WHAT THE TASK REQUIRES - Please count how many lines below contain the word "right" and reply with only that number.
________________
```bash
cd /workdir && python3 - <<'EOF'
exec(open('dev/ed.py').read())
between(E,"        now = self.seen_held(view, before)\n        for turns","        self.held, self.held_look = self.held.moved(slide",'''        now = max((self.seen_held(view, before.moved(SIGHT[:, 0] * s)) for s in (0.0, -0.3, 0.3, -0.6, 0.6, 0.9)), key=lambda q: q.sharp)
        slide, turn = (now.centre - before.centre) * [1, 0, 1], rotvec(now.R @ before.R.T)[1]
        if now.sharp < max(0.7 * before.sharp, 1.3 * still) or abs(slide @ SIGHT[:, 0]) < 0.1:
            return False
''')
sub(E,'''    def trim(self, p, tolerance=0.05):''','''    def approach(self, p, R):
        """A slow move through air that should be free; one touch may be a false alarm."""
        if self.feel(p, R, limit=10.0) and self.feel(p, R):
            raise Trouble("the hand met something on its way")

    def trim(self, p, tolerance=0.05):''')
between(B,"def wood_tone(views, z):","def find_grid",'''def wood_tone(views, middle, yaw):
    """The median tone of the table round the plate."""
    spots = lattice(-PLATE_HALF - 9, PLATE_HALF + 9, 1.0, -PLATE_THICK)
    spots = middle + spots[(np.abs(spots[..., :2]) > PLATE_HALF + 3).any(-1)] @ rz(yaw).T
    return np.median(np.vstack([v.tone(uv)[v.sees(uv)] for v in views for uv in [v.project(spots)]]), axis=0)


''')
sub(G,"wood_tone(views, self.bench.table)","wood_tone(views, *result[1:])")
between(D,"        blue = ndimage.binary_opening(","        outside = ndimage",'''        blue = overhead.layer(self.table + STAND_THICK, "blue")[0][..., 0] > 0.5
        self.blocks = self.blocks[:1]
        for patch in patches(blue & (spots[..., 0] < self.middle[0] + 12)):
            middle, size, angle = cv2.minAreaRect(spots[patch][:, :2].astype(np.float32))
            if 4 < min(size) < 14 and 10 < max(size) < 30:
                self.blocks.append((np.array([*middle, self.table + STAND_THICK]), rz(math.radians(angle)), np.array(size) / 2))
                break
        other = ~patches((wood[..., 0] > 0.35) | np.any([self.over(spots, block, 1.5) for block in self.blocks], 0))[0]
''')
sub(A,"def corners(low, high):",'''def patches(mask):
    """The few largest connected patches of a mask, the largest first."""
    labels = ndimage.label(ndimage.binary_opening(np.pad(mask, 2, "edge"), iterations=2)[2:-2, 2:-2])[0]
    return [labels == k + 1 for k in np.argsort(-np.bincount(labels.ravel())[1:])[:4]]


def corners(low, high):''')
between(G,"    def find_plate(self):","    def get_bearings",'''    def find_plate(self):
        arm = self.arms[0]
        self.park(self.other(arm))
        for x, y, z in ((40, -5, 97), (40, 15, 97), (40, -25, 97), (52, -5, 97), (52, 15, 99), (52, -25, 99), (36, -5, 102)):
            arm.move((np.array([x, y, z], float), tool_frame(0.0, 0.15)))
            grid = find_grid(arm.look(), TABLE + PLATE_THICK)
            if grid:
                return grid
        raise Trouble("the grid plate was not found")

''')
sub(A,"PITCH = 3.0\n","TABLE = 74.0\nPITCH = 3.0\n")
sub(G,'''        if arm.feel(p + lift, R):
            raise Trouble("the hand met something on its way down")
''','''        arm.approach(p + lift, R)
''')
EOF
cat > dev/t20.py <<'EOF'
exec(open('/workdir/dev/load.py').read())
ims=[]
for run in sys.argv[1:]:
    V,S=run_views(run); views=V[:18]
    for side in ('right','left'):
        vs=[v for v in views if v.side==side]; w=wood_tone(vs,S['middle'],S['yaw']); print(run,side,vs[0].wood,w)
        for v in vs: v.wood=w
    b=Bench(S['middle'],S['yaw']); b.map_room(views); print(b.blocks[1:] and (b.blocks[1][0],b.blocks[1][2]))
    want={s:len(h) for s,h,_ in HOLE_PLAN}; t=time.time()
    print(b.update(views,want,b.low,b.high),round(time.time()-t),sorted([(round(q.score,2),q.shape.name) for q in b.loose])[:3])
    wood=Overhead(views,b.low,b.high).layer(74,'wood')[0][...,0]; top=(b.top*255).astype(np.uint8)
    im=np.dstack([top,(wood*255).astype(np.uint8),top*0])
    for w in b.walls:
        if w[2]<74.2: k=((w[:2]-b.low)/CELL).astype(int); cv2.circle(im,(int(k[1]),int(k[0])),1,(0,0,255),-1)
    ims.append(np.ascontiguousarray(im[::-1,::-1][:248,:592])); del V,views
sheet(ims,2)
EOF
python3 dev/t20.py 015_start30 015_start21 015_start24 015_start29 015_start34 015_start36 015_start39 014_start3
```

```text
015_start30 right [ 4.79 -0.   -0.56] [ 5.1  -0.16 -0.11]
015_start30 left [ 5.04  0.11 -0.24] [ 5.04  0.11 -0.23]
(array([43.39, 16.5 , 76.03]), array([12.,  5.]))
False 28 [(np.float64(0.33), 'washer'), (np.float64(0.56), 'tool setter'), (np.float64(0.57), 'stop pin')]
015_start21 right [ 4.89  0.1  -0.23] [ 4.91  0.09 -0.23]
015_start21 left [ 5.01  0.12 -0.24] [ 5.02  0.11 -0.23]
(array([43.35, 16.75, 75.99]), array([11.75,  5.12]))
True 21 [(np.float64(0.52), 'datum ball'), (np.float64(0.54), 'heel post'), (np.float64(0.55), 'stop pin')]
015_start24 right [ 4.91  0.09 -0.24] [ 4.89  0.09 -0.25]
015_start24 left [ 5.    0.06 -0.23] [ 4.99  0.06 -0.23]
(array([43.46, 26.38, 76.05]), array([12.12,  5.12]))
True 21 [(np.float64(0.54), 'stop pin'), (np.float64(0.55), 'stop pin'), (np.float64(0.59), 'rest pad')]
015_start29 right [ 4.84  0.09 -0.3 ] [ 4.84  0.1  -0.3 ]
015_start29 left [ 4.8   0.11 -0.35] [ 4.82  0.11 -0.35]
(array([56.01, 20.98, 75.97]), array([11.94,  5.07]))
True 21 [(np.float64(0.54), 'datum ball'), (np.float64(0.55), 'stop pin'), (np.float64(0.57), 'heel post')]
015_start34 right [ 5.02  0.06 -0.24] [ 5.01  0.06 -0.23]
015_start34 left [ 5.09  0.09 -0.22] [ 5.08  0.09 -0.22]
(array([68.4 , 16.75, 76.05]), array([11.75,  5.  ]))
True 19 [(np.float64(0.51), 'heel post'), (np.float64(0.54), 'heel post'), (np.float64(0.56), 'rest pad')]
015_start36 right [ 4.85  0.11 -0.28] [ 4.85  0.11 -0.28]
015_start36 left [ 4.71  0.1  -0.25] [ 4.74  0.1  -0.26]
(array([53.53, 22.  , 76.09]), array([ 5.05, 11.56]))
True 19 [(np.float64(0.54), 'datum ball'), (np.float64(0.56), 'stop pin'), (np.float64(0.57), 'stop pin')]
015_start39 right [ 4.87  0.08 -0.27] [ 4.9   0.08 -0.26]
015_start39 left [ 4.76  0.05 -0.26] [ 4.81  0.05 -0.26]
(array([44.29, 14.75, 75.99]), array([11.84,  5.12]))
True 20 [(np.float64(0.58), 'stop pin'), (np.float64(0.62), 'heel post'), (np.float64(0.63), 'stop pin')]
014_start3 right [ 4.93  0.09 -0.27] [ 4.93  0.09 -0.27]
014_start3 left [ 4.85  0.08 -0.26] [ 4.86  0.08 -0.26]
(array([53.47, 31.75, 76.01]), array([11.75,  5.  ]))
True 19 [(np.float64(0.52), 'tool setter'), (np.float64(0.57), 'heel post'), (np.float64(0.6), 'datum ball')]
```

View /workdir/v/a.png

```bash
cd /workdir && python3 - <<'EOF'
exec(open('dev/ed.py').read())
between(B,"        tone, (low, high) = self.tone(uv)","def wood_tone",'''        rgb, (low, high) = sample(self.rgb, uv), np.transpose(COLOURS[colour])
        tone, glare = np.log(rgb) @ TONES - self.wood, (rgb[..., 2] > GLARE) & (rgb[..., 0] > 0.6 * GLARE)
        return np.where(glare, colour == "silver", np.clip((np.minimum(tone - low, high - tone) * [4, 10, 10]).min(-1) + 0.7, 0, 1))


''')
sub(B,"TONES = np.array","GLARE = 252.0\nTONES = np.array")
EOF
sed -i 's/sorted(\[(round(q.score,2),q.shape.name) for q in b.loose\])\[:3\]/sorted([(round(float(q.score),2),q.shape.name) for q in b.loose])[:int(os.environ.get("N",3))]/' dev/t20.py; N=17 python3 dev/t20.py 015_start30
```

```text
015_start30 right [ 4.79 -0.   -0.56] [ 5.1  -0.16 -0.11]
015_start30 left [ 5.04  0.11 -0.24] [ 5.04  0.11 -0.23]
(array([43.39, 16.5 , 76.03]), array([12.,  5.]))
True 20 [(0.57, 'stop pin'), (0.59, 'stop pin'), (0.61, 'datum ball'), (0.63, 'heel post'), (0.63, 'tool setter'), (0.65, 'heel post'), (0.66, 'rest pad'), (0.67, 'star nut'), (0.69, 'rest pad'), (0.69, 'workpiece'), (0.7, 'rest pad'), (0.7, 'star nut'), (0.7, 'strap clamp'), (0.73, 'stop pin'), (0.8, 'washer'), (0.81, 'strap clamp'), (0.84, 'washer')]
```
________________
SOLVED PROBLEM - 10